耕水原理
耕水原理のメカニズム
- ・水底の水は、富士山の形をした流管の内部を流れて上昇する。内部の水は、流管の壁を通して外に流出しない。また、外部の水が内部に流入することもない。
- ・水中に浮遊している大腸菌や動物プランクトンは、紫外線を嫌って値物プランクトンと一緒にフロック化する。生態系が回復してフロックの捕食が盛んになると、水の透明度も輝きも増して、風景が水面にくっきりと映えるようになる。
- ・水底に形成された濾過床と、水生生物が必要とする酸素のおよそ90%は、光合成によるものである。従来の曝気方式は、広い池や湖沼には全く通用しない。
- ・水底に生じた層流のローテーション効果で、底泥に酸素が供給され、プランクトンの生産が盛んになると、エル卜ンのピラミッドが形成されて食物連鎖に拍車がかかる。富栄養化で腐敗した水域は大漁場に生まれ変り、水も自然に浄化されていくようになる。
- ・pHは呼吸と光合成のパランスの指標である。
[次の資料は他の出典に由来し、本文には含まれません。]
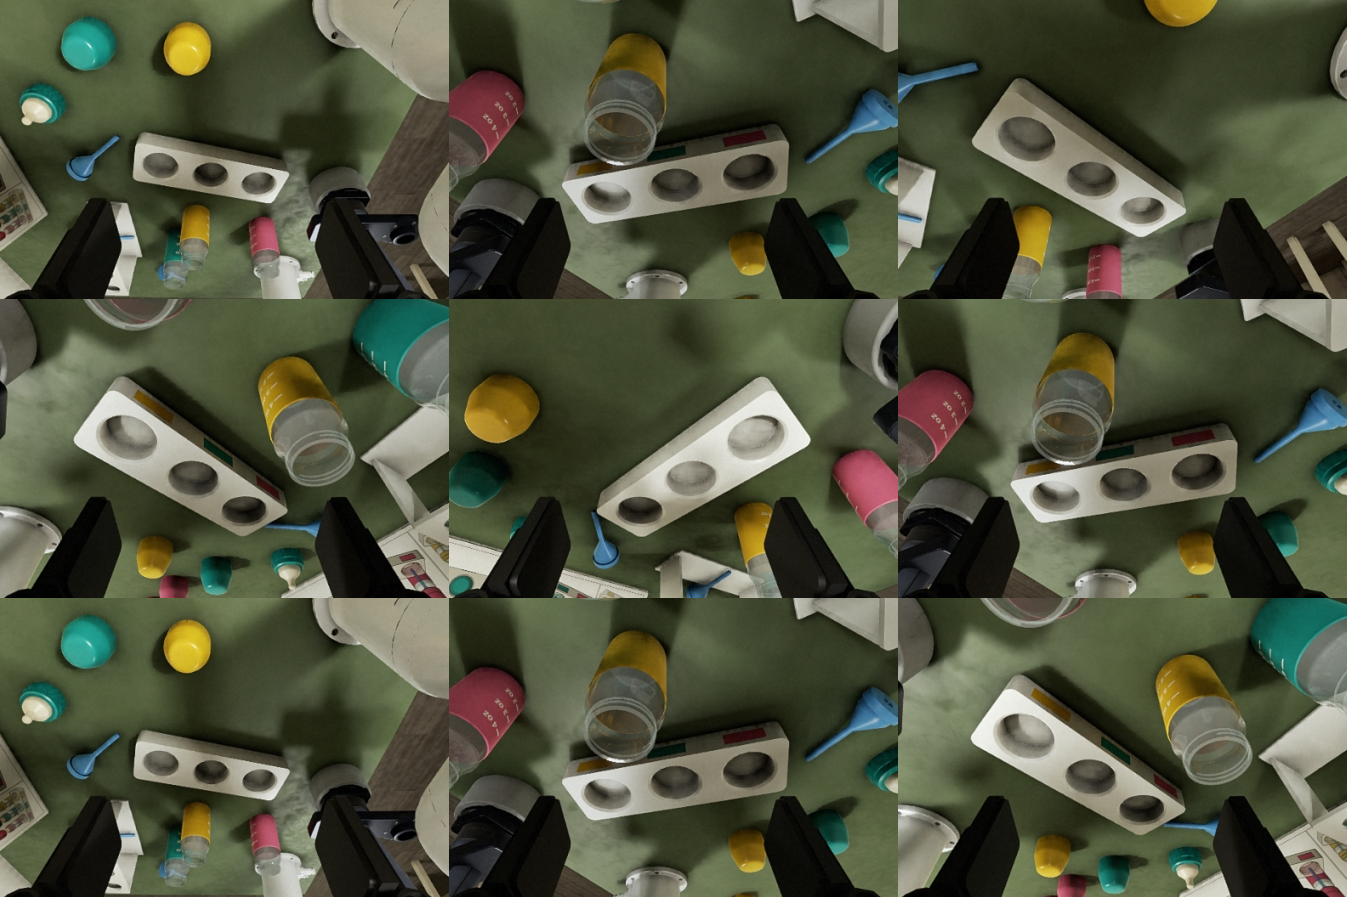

光合成が進行して水中のC02が低下すると、炭酸温度が減少してpHが高くなり、逆に、呼吸が盛んになって、C02が増えて、炭酸濃度が高くなるとpHは低くなる。パイオファンで水を耕すと、pHは、高いところから低くなる方向に移行して7に近づくが、これは、池や湖沼が活きて呼吸を始めたことの現われで、生態系が回復し始めたことの証である。
風の働き
水と外気との接触の促進
水面に波を起こして、表層水と外気との接触を高める。
溶存酸素の向上
波で水中に酸素を取り込み、表層水の溶存酸素濃度を高める。
水の悪臭の除去
微生物の働きで低分子化した有機成分を水から飛ばして、水の臭気を除去する。
水面の浮遊物の清掃
光合成で生じた酸素の気泡が付着して、水面に浮上した微生物のフロックを払い、水面をきれいに掃いて磨く。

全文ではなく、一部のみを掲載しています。